Without know the interaction between you and your HCP that arrived at these curves, nobody can really know what to say about these end results, except that if you’re happy with this end results, then OK, your HCP must have done a good job. But it’s not possible to look at the end results like these and be able to determine what techniques they use. There seems to be a lot of emphasis in the 2 KHz range while your hearing loss is flat. It may not be any set technique used per se. It might just have been trial and error adjustment based on the many sessions they spend with you to arrive at this final result from a differently looking original beginning result.

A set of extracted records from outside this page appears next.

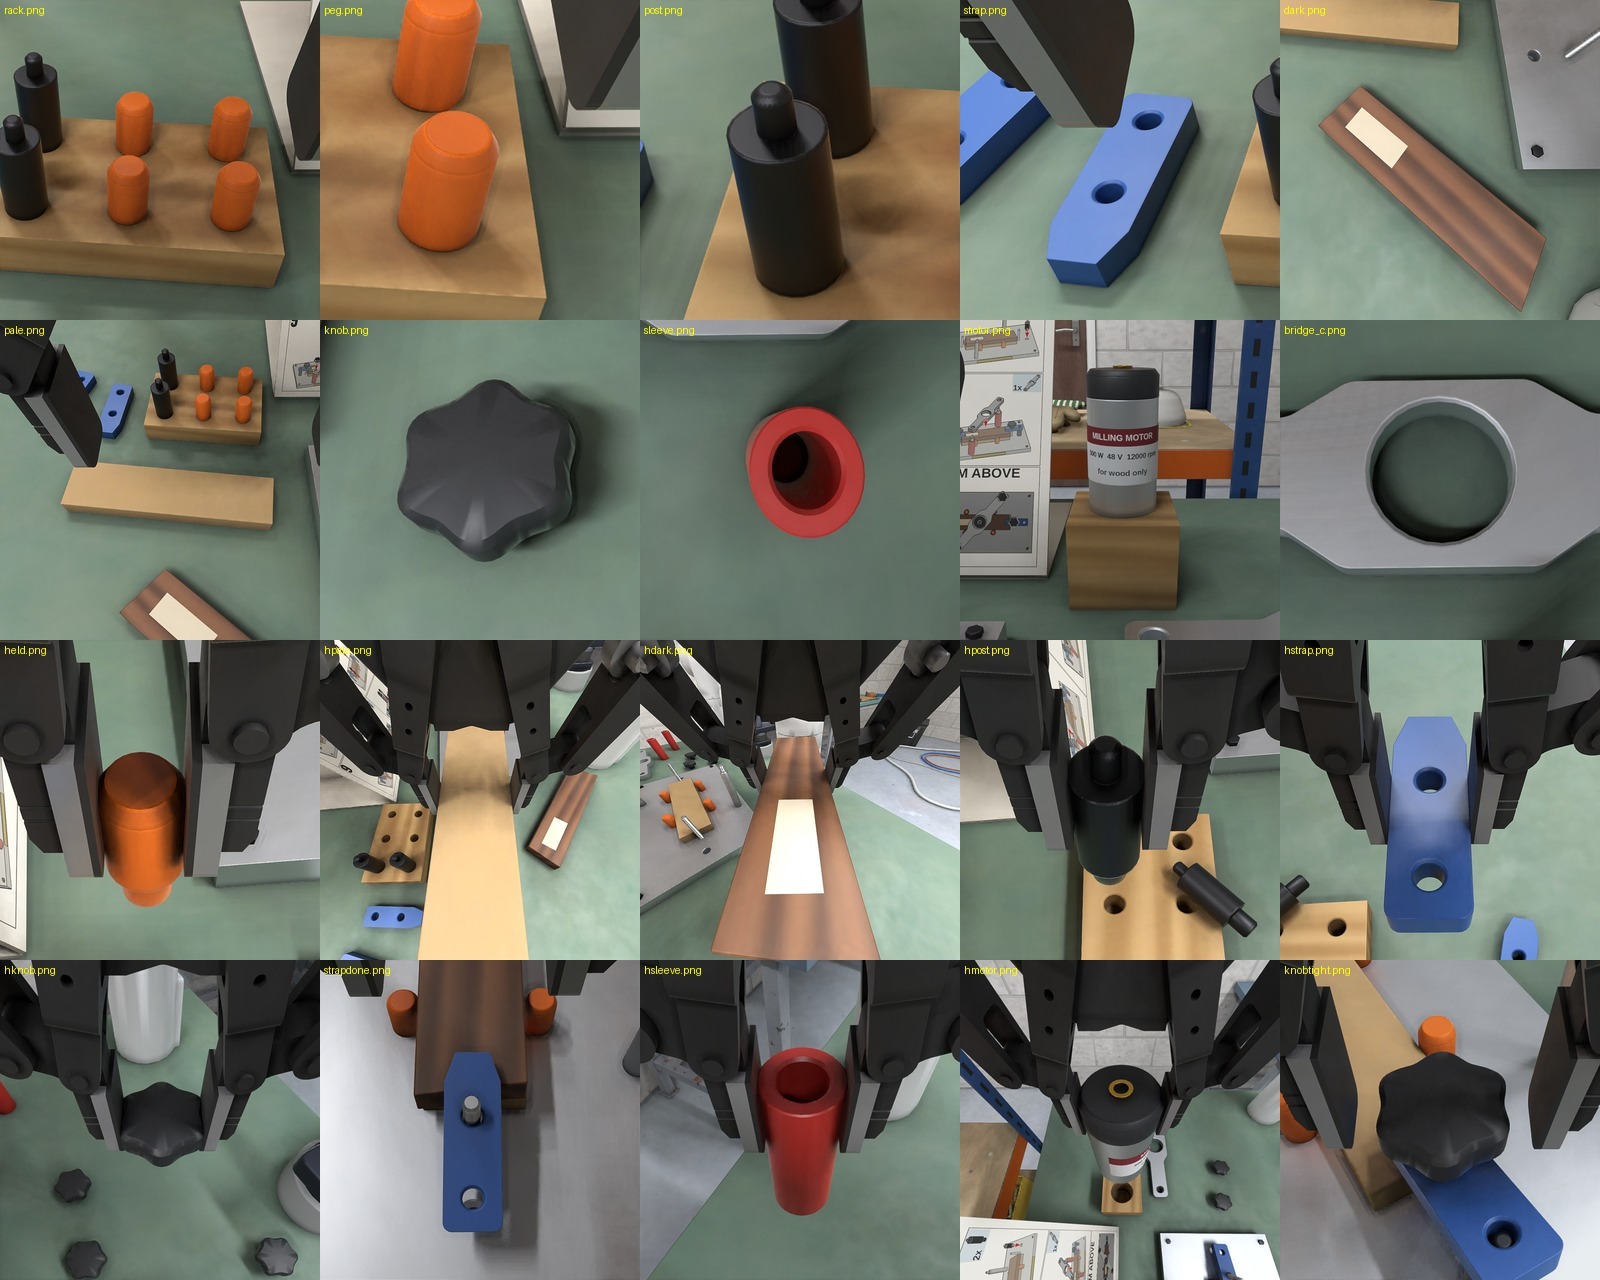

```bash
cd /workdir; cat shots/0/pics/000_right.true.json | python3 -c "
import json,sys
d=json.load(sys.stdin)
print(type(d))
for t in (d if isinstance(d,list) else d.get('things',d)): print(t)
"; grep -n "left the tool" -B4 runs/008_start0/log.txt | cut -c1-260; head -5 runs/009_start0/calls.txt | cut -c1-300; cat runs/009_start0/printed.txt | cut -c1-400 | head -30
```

I can only comment if this question pertains to the Real Feedback Management setting, which is the new Real Optimizer feedback prevention technology. If it’s in regard to other brands/models/feedback management technologies, then my comments here don’t apply. But yes, in general, if you don’t really have any issue with your HCP setting the new Real Optimizer Feedback Management setting to Normal, which is the max level (other than Low or OFF which are the other 2 levels), then it’d be the appropriate thing to do, to set it as Normal. There’s no downside to it, UNLESS you start hearing fluttering sounds on occasions (that is designed to stave off feedback when the potential for feedback to occur is detected), and this fluttering sound happens often enough to annoy you, then it can be changed to Low to minimize the fluttering issue. But in return, the potential for feedback to occur may be higher if you set this to Low or OFF. But if it must be at Low or OFF, then your HCP can activate the older traditional Feedback Analyzer that is still available to supplement the newer Optimizer Feedback Management feature.